As water runs in and out of the Jellyfish, it will take out the “garbage” (feces). Now there’s space for the next piece of foods that comes along and gets transported into the mouth. The water circulates food and oxygen around inside the Jellyfish to give it what it needs to live.
5) They eat their food fast
They always eat the food super fast because they can’t really swim around with stuff inside them. But This also makes sense because they only eat tiny stuff so there’s not a whole lot to digest anyway.
WHAT do Jellyfish Eat?
This depends on the size of jellyfish.
So let’s start by dividing all the jellies into bigger and smaller Jellyfish. This is a broad categorization but one we will make in order to be able to explain everything in simple terms.
What do the SMALL jellies eat?
The smaller jellies are what we call “Carnivorous”.
That means, that they feed on all the different tiny organisms you will find floating around in the sea.
These things include:
- Fish eggs (full of proteins!)
- Tiny fish
- + a ton of other tiny creatures
In areas with a lot of jellies, it can be a problem for the smaller fish because the jellies will eat everything that’s small and has nutrition.
So smaller fish has to go elsewhere to find food if there are too many jellies. That’s not a big problem though, as the fish are much smarter and can quickly figure this out. The Jellies will not follow after them because they are not that smart. They will just float around in a big fog of unconsciousness, so to speak.
And lots of jellyfish are swimming together it’s called a bloom. A Bloom can contain millions of jellyfish and they often cause problems for fish and fishermen. When that happens, you just have to wait till the current carry them in another direction.
What do the BIG jellies eat?
Some of the bigger jellies can actively capture and kill bigger organisms with their poisonous sting, as we mentioned above. It can shoot out this sting whenever an animal will trigger it by touching the extremely long tentacles it has floating around itself.
Once it happens to capture and kill an animal (or knock it unconscious) it will try to get in into the mouth.
These are some of the animals bigger jellies eat:
- Other Jellies (!)
The bigger jellyfish will also be able to eat other jellyfishes.
So it actually has a cannibalistic behavior. But remember it doesn’t have a brain so it’s not really “aware” of what’s coming into the mouth. It has to feed on whatever floats by.
It will basically eat anything that comes by, so even though it has a super-simple digestion system, it’s able to eat a big variety of food!
Who eats the jellies?
The Jellys themselves are also constantly in danger of being eaten by animals such as:
- Sea Turtles
- Other Jellyfish
As we just mentioned some jellies are also considered a delicate meal for humans.

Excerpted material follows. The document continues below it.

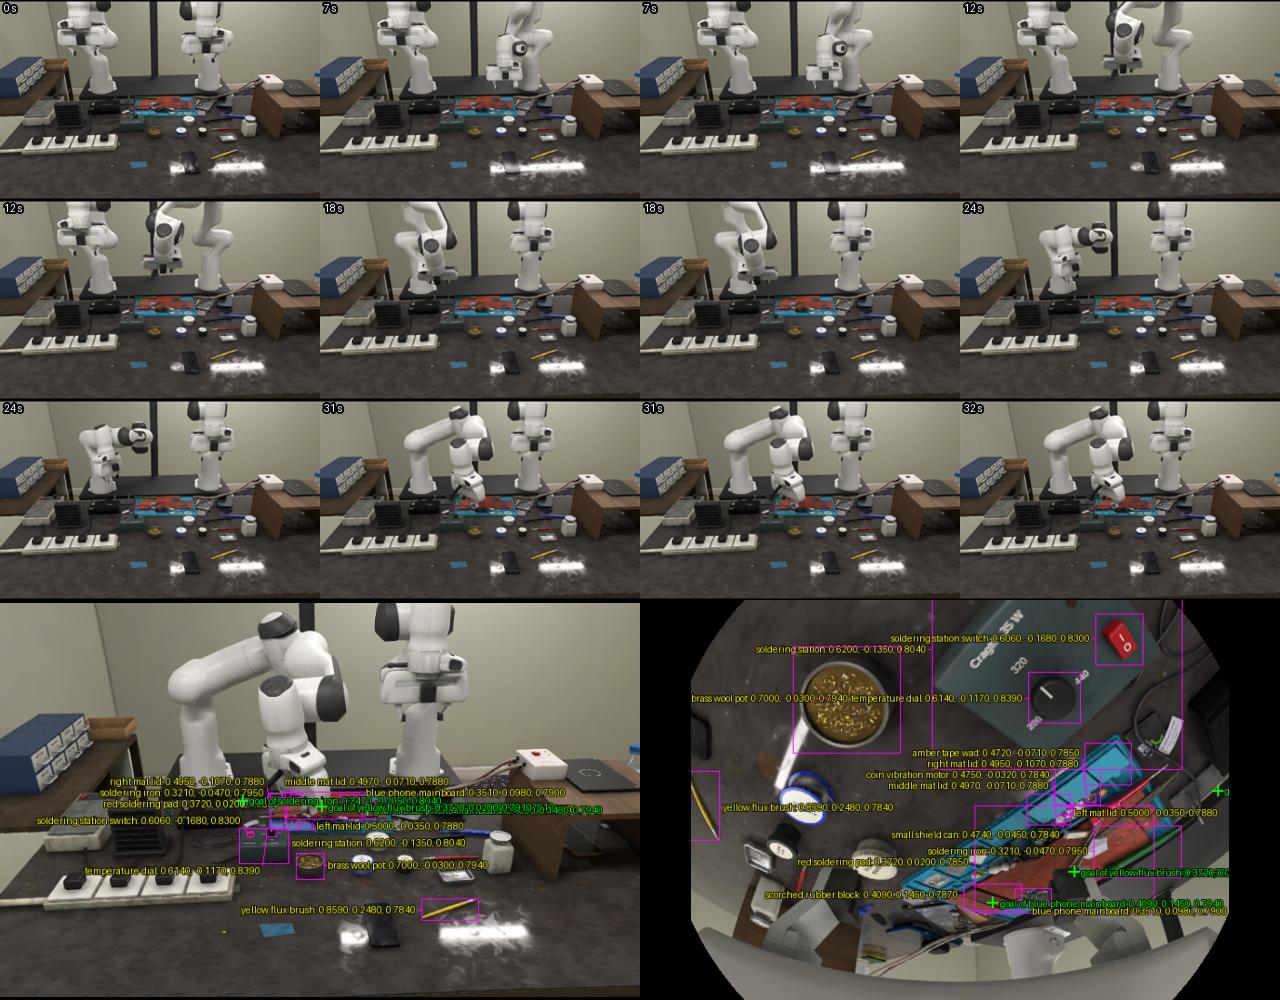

The so-called “Cannonball Jellyfish” is sometimes served at expensive restaurants. Especially in Asia where they are part of the blooming seafood business.
Jellies are also of great export value for the U.S state of Georgia.
They are being sold to seafood distributors across Japan, China, and Thailand where they will end up on the dining table. They are being dried and packaged before they got shipped.
According to Wikipedia, Mexico harvested 20,000 tons of jellyfish (equivalent to US$3.5 million) over a period of only three months.
How many Jellyfish types are there? There are more than 200 known species of jellyfish. Some are bigger and some are small. Most of them are not dangerous to humans but they can still cause irritation if you touch the tentacles.